After weeks of collecting new power toys, er, tools, and buying wood,
I'm up to my elbows in red oak shavings. Starting to think about
finishing, and will try to match my coffee table to the other pieces
we purchased a few years ago. Looks like a Watco kind of finish will
do it, though the purchased pieces do have a lacquer coating. Since
these pieces are from Lazy Boy, I'm betting they are NOT fumed . . .
Question: How important is the pore filler? I use it on my rosewood
guitars, but I think the "mission style" might look nice and woody if
the pores were left open. Has anyone made an un-filled table top?
Did you like it? If I filled the top only, and left the sides, etc
alone, would that look strikingly "unbalanced."
I always use pore filler on red oak prior to applying stain. If you are not
going to stain the oak, the pore filler is optional in my thinking.
Stain can suck up into the pores of red oak and bleed out causing freckling.
I personally do not like a surface finish on an open pored wood but, then
again, I don't like Latte either and prefer real coffee..
However, if you are contemplating a Watco oil finish it is a moot point You
don't fill the pores when using an oil finish. It kind of defeats the
purpose of using an oil, which is getting a warm soft luster and maintaining
the feel of the natural wood. Open pores and all.
Not important. Your surface will not be as smooth but it is not necessary.
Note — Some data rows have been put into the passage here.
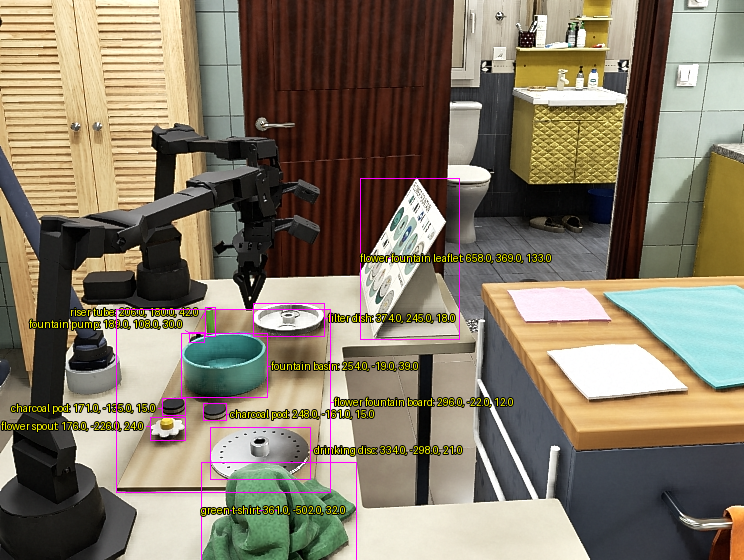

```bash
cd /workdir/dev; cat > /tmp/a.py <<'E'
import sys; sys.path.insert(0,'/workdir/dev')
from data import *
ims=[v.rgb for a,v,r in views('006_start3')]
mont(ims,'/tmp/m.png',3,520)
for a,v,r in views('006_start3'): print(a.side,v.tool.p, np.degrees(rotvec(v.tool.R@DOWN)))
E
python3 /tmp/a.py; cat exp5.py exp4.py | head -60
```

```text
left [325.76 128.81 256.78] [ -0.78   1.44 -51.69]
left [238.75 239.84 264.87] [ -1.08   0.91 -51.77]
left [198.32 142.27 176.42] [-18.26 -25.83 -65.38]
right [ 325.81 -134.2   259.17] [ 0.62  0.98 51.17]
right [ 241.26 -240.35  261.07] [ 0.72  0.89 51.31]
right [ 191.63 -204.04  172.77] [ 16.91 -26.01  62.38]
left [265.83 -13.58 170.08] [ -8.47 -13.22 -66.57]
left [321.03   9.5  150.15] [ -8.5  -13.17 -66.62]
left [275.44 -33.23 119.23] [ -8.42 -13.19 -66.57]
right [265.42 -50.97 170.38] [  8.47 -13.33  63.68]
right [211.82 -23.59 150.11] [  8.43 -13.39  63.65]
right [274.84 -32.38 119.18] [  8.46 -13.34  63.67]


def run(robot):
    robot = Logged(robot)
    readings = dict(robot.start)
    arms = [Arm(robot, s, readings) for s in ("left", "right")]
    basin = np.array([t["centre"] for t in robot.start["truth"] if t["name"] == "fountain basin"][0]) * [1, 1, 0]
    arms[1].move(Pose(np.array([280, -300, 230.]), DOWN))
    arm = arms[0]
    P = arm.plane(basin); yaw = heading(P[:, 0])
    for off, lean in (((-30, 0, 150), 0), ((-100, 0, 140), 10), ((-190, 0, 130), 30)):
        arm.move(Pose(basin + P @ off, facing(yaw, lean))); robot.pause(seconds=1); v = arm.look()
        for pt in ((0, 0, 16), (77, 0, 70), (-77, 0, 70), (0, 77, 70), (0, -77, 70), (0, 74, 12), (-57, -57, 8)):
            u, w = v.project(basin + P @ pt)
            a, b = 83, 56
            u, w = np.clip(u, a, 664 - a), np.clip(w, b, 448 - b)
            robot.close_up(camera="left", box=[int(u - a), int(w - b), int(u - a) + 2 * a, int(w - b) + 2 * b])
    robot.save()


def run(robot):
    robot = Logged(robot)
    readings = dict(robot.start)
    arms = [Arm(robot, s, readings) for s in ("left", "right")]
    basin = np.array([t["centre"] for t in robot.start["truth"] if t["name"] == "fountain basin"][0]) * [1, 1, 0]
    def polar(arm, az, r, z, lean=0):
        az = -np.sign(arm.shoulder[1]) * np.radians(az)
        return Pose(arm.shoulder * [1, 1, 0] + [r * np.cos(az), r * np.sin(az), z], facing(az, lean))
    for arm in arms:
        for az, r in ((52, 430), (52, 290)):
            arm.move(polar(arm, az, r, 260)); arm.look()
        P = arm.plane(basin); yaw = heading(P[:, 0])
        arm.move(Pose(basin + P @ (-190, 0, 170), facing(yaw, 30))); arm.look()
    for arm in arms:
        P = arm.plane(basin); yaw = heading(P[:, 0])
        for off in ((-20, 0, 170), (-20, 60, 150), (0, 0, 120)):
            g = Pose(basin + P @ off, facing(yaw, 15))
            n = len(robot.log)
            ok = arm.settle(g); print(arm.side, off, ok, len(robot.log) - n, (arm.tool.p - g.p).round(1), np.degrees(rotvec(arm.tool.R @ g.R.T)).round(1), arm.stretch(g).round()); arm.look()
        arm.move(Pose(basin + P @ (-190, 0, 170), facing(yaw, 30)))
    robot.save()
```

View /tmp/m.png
As mentioned by Lowell, some stains may wick back out of the pores if you
use stain. I have never had that problem with the thicker stains and or gel
There are many advocates for both filling and not filling and one of our
more contemporary finishing artists, Jeff Jewitt has a mission finish
article on his Homestead Finishing Products website. If you were to use
Quarter Sawn White oak on your mission projects as the originals are made
from, the grain is tight enough that you would usually not want to use any
filler. I have never used it and have been pleased with the various stains
top coats I have used on my mission projects.
Dennis Slabaugh, Hobbyist Woodworker
I'd try a board both ways and see what you like. A coat of pore filler
(I use pore-o-pac) doesn't leave the surface completely smooth, but it
helps quite a bit. I personally like to see the wood, but don't like the
uneven shine on the table top.
I've done a couple of pieces with pore filler on the top only and not
filling the sides looks fine. Unless it is a large area on the side, or
you are going for a super high gloss top, the difference isn't as
noticable on the vertical pieces, especially on the normally thing
vertical pieces on a mission piece.
disclaimer: I am refering to flatsawn red oak. quarter or riftsawn may
not need the pore filler for the look you are going for.
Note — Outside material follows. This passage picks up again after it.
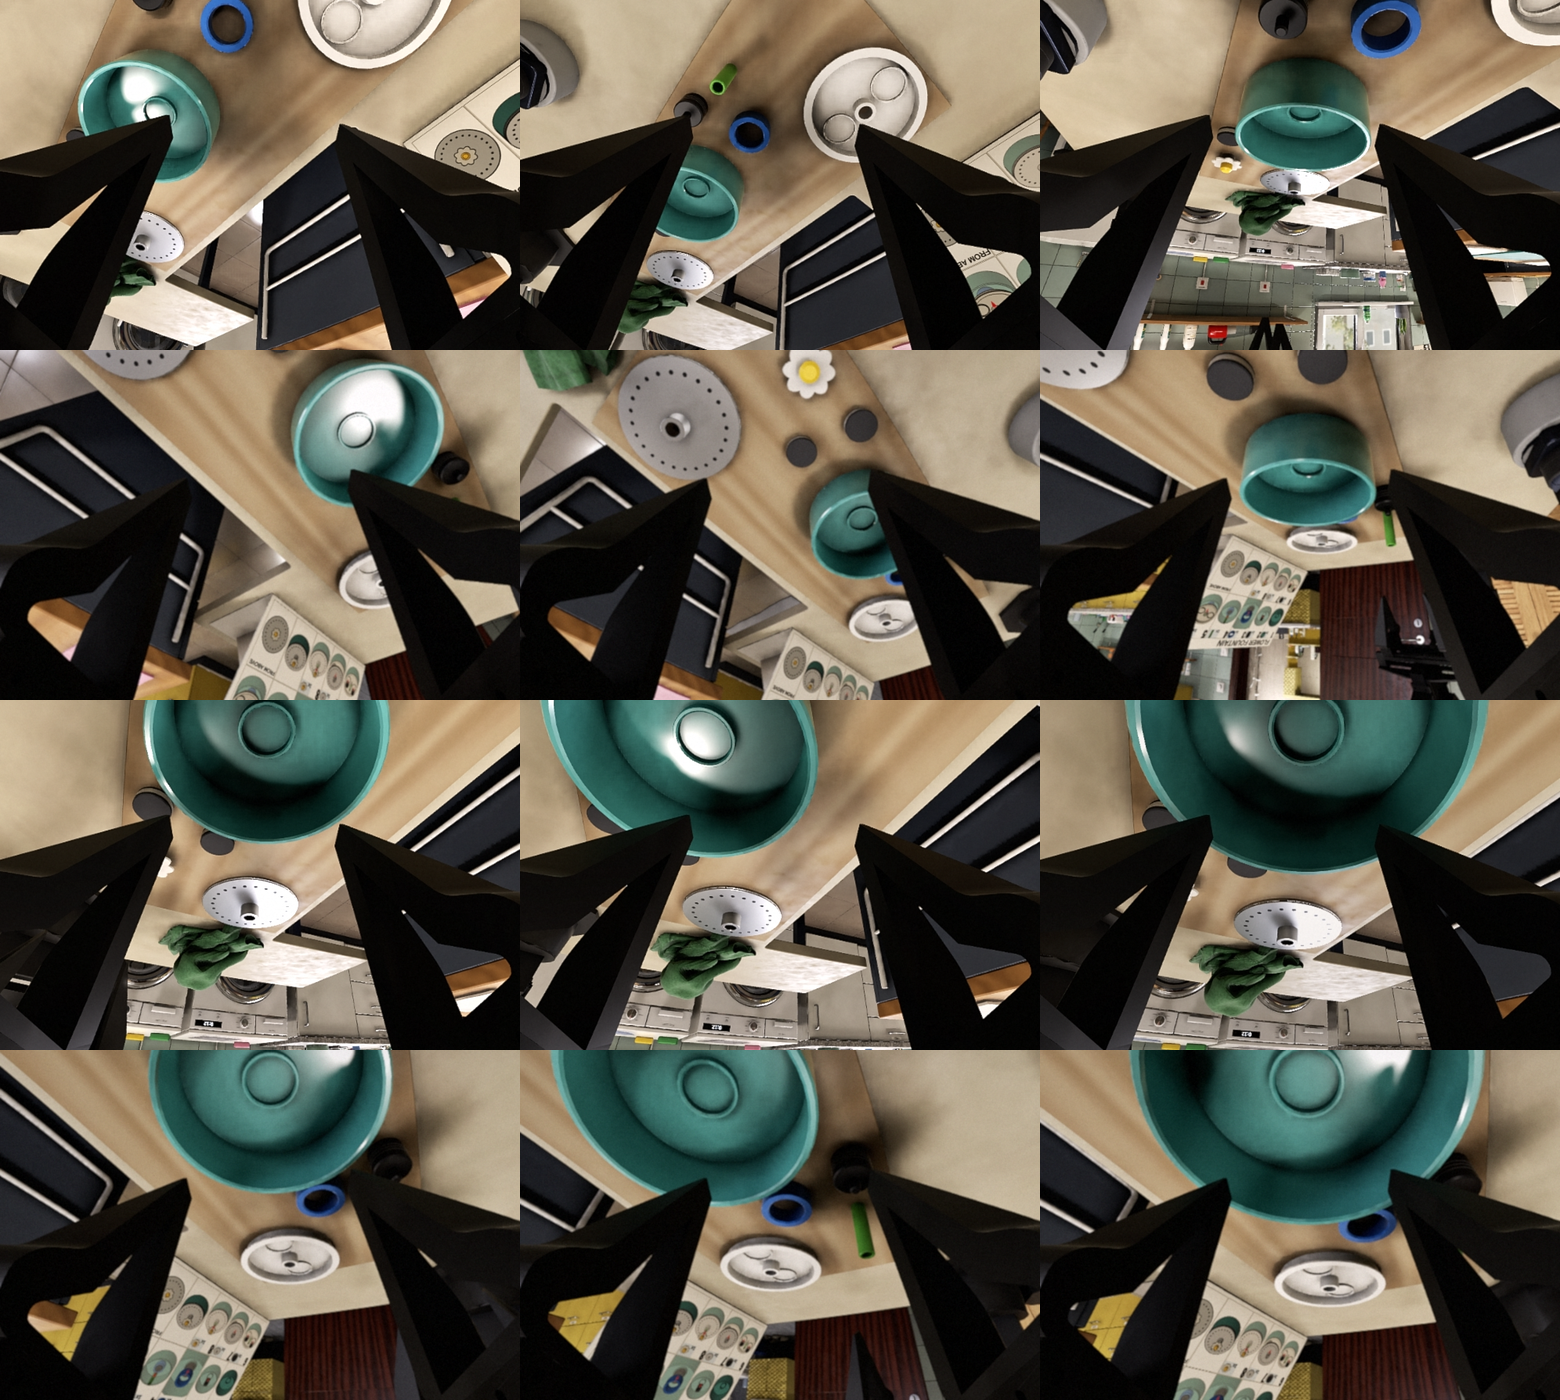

firstname.lastname@example.org (Scott) wrote in
In our family, red oak was the furniture style we gravitated to in the
70's. It survived raising 4 sons, with all of their friends, cousins,
sports teams and scouting units. We never wanted to worry that much about
the furniture to have 'fancy' stuff. Red oak was tough, and affordable.
Now I'm building new stuff, as I get the time and skills, and the
'experienced' furniture slowly migrates to the boys' homes. All in the
proper order of things.
One look that isn't necessarily authentic, but suits our family's tastes,
involves an oil finish to color and warm the red oak to the tone you want,
and then, after a suitable curing period, wiping on a number of coats of
dewaxed blond shellac. When the shellac is cured, I rub on a coat or two
of Briwax clear, or something similar, with white synthetic steel wool.
It doesn't have the durability of poly, or some of the tougher finishes,
but it still looks and feels like wood. More importantly, the methods suit
my limited, but growing skills. They also look good with red oak, which
isn't the easiest wood to finish well. And these methods don't shut down
my garage, er, 'studio' for long periods of time while curing.
I've done four or five small tables & desks this way, plus some
display/work furniture for my wife's quilting addiction, er, hobby.
Have fun with this table project. May many more follow.